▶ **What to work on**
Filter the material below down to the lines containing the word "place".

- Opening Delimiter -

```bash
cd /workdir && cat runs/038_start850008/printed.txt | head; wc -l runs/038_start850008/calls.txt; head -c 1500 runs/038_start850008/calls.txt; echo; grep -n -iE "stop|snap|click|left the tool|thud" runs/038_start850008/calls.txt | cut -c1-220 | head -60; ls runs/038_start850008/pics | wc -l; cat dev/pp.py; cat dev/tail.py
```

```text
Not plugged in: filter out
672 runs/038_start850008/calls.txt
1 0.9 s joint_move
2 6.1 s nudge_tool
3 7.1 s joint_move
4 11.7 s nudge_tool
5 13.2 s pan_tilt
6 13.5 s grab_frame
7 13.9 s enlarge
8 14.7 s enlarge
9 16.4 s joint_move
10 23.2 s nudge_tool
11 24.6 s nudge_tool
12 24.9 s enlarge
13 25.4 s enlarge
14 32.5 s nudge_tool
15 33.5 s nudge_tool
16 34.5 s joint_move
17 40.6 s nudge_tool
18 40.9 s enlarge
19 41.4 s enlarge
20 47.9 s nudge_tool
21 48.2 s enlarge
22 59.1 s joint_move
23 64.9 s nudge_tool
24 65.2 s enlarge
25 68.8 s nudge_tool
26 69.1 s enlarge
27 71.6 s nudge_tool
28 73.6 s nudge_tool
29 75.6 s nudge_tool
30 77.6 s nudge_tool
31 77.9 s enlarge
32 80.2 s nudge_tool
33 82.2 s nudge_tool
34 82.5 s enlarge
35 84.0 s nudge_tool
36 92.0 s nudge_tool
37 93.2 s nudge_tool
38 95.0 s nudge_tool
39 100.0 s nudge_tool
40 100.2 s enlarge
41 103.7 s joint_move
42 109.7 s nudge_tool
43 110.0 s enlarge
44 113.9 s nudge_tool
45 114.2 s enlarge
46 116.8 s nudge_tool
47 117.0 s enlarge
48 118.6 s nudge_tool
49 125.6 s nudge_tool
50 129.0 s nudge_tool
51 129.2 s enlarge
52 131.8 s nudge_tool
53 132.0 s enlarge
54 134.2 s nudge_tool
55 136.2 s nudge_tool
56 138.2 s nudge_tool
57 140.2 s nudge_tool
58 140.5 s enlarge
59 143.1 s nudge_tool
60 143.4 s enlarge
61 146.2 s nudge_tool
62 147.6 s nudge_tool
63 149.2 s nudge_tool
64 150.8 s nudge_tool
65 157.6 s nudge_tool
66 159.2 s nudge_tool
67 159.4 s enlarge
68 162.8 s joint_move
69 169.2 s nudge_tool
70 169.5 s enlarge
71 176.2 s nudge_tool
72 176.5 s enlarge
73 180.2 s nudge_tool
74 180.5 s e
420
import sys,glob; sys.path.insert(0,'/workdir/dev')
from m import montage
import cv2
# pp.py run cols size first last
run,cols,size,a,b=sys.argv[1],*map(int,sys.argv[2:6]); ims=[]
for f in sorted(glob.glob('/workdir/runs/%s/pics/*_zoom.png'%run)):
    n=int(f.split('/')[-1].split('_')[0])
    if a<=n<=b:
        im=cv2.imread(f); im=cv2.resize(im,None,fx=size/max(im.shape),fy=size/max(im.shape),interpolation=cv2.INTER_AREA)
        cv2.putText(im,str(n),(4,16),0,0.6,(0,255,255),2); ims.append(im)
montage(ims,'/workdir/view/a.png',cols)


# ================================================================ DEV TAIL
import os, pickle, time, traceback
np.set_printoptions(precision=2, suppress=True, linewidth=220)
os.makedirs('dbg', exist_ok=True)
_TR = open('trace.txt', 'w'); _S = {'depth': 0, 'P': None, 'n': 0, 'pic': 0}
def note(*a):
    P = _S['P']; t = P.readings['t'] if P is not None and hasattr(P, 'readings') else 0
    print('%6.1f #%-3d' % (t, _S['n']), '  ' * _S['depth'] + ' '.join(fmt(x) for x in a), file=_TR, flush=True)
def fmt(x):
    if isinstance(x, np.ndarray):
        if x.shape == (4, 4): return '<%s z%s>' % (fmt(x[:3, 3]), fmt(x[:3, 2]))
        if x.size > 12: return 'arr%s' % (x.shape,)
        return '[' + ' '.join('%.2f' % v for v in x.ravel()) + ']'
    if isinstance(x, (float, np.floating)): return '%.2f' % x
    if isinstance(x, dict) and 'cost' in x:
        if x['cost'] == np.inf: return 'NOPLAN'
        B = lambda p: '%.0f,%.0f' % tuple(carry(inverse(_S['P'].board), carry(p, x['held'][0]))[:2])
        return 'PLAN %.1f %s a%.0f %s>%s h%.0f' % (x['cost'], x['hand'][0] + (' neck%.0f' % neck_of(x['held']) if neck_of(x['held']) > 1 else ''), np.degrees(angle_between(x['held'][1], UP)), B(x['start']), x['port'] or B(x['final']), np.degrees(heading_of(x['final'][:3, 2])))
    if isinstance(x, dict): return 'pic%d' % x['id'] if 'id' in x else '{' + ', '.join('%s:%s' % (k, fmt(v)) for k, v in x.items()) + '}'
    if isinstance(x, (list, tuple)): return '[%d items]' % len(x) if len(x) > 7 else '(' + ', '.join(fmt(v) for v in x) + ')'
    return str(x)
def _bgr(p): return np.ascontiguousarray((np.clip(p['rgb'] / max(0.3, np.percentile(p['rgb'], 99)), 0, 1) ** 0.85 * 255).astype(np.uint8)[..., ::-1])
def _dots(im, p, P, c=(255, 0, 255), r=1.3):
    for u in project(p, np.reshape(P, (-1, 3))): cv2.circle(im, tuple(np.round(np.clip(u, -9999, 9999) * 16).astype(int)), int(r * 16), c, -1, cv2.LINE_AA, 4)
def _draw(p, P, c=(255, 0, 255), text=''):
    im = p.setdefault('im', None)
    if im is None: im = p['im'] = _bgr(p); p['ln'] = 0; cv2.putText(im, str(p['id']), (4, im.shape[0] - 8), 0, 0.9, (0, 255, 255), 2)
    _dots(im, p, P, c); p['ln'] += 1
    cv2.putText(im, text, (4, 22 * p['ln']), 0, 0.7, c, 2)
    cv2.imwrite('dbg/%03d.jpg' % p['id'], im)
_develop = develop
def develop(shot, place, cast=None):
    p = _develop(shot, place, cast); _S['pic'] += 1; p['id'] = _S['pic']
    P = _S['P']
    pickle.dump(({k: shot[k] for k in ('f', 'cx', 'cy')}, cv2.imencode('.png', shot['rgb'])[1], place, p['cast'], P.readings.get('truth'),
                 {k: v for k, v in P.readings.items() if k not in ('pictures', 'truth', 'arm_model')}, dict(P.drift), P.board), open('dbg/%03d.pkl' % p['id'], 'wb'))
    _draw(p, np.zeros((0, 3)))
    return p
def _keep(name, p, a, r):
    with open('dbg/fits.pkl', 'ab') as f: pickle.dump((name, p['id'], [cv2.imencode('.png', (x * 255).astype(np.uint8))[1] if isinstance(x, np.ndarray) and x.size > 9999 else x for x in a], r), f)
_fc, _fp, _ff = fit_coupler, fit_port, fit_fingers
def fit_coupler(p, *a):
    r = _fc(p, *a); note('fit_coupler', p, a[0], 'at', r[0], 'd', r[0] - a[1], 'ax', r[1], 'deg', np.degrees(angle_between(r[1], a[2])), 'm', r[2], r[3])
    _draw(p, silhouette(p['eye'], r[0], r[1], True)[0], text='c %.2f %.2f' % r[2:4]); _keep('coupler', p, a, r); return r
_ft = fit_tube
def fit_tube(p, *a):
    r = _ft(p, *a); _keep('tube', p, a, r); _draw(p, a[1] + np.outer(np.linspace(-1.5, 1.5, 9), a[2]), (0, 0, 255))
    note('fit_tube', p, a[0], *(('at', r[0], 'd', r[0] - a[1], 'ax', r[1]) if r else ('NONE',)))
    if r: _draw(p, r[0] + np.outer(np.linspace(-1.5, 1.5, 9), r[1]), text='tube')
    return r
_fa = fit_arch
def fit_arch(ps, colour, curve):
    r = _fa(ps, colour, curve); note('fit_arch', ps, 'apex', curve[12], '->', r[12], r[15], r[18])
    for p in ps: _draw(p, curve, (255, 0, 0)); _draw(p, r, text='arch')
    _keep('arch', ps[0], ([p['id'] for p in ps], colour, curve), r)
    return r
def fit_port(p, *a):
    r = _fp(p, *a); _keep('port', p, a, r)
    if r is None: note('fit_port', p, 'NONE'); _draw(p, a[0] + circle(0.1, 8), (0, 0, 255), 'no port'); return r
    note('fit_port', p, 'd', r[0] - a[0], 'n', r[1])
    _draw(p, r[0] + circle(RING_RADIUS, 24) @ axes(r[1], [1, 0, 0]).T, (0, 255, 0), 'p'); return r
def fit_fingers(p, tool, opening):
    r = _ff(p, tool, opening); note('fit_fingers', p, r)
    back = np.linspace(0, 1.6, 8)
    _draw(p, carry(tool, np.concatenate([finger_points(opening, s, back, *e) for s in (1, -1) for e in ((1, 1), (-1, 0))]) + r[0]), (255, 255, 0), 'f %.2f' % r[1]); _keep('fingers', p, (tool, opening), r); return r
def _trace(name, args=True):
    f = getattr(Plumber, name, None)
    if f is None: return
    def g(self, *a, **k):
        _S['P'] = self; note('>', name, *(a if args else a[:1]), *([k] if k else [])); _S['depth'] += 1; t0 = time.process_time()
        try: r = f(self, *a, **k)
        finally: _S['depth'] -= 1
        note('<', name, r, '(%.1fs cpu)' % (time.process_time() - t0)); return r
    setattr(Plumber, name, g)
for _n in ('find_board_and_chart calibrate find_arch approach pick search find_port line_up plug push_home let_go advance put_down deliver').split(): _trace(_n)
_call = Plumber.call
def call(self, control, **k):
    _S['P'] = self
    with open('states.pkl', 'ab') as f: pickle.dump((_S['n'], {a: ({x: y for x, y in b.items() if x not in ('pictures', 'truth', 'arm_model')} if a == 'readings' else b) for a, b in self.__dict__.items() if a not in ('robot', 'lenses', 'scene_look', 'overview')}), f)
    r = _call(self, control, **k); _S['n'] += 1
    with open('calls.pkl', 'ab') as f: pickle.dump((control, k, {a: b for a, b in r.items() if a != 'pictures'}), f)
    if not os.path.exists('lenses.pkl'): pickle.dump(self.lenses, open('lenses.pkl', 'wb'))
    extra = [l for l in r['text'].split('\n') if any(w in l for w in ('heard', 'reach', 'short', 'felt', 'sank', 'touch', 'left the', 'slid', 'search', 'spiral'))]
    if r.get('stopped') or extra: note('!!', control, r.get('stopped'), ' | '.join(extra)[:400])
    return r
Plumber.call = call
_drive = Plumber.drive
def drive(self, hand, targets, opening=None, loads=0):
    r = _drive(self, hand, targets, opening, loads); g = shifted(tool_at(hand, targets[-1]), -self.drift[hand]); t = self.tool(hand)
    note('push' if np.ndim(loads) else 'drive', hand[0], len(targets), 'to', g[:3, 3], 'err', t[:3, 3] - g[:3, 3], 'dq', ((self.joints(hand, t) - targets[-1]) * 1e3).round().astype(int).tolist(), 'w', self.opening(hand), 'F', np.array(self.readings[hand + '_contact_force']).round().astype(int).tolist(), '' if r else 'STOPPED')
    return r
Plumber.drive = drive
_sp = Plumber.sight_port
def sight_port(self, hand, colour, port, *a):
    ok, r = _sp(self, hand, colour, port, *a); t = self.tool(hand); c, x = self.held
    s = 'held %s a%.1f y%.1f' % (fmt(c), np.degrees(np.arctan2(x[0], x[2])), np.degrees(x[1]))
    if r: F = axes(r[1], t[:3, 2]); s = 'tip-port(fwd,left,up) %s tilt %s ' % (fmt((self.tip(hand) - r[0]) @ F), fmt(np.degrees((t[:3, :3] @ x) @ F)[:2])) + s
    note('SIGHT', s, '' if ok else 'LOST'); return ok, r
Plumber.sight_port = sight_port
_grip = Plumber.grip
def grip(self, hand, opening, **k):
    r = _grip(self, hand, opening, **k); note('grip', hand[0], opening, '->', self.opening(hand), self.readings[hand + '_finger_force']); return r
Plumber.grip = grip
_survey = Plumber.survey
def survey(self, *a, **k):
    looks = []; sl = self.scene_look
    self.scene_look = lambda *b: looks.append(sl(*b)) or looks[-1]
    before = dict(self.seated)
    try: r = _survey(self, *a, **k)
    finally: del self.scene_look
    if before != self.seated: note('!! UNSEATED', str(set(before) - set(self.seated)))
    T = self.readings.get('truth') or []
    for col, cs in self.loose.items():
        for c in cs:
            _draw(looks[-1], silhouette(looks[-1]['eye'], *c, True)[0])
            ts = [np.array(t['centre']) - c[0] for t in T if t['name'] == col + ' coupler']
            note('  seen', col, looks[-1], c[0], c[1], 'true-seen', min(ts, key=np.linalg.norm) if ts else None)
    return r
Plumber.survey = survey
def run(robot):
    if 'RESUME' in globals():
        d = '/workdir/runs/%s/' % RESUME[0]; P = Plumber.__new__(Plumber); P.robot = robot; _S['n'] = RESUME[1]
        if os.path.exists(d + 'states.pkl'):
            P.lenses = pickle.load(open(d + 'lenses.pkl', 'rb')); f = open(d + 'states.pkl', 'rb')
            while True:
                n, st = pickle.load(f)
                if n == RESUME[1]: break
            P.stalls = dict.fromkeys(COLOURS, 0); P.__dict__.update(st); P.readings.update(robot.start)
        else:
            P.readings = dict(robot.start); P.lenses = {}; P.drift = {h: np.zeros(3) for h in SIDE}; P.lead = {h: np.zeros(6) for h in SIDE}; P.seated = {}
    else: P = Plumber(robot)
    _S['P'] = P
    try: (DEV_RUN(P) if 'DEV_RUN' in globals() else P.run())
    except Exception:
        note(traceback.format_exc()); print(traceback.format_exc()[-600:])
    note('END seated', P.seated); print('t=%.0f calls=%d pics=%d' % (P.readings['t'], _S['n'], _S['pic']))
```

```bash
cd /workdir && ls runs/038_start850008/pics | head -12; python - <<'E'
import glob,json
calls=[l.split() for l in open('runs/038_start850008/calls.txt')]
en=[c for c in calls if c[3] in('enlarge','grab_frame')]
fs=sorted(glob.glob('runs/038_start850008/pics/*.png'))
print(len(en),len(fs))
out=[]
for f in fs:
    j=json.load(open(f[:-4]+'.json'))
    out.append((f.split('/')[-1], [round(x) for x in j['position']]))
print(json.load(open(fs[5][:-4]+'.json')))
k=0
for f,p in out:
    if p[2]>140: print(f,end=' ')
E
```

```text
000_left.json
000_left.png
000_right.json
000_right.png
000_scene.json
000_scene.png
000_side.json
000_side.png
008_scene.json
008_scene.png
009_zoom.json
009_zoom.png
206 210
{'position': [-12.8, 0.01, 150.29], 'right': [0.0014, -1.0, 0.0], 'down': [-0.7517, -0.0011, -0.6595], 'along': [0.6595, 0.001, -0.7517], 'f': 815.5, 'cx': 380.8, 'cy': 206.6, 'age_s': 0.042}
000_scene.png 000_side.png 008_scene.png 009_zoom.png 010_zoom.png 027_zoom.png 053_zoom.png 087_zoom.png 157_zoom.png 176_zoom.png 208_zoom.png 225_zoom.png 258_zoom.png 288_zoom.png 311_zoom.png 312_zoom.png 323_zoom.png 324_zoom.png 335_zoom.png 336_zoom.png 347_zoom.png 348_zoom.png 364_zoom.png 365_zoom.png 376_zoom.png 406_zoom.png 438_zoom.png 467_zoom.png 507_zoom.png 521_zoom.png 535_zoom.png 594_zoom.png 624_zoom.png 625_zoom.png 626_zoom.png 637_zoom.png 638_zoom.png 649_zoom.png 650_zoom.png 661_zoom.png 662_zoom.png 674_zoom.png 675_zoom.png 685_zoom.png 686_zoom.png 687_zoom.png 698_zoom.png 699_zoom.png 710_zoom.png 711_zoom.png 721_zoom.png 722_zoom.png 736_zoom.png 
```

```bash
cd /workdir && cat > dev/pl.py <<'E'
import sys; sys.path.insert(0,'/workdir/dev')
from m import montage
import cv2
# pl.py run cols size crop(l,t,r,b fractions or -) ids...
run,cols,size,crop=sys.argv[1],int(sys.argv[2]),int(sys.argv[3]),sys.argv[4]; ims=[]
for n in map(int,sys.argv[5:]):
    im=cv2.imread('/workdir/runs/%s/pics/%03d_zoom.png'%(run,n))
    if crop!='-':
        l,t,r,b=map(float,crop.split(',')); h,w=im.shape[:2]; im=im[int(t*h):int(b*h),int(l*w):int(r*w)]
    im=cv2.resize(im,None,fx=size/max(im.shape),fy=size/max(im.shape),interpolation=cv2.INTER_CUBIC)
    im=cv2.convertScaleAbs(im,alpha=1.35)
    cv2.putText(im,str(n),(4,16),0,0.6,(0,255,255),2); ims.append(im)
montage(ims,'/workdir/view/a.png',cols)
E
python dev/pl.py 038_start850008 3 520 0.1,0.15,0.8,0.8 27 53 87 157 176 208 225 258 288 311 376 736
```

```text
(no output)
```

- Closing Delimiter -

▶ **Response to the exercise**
def develop(shot, place, cast=None):
    p = _develop(shot, place, cast); _S['pic'] += 1; p['id'] = _S['pic']
    pickle.dump(({k: shot[k] for k in ('f', 'cx', 'cy')}, cv2.imencode('.png', shot['rgb'])[1], place, p['cast'], P.readings.get('truth'),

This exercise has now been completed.